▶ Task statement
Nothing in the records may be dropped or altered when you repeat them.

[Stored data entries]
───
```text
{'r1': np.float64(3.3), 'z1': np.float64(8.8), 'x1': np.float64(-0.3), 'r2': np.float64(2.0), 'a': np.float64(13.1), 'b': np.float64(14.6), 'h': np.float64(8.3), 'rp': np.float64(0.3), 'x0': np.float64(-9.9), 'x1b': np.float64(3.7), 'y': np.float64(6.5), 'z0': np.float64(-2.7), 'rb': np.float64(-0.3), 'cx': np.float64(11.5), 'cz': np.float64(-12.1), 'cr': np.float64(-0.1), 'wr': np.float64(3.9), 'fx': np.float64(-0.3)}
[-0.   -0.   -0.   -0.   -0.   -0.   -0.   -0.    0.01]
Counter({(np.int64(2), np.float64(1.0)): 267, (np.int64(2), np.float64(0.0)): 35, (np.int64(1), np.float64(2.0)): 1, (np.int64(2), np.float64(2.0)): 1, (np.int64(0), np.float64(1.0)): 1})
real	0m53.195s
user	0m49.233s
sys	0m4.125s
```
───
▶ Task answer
```text
{'r1': np.float64(3.3), 'z1': np.float64(8.8), 'x1': np.float64(-0.3), 'r2': np.float64(2.0), 'a': np.float64(13.1), 'b': np.float64(14.6), 'h': np.float64(8.3), 'rp': np.float64(0.3), 'x0': np.float64(-9.9), 'x1b': np.float64(3.7), 'y': np.float64(6.5), 'z0': np.float64(-2.7), 'rb': np.float64(-0.3), 'cx': np.float64(11.5), 'cz': np.float64(-12.1), 'cr': np.float64(-0.1), 'wr': np.float64(3.9), 'fx': np.float64(-0.3)}
[-0.   -0.   -0.   -0.   -0.   -0.   -0.   -0.    0.01]
Counter({(np.int64(2), np.float64(1.0)): 267, (np.int64(2), np.float64(0.0)): 35, (np.int64(1), np.float64(2.0)): 1, (np.int64(2), np.float64(2.0)): 1, (np.int64(0), np.float64(1.0)): 1})
real	0m53.195s
user	0m49.233s
sys	0m4.125s
```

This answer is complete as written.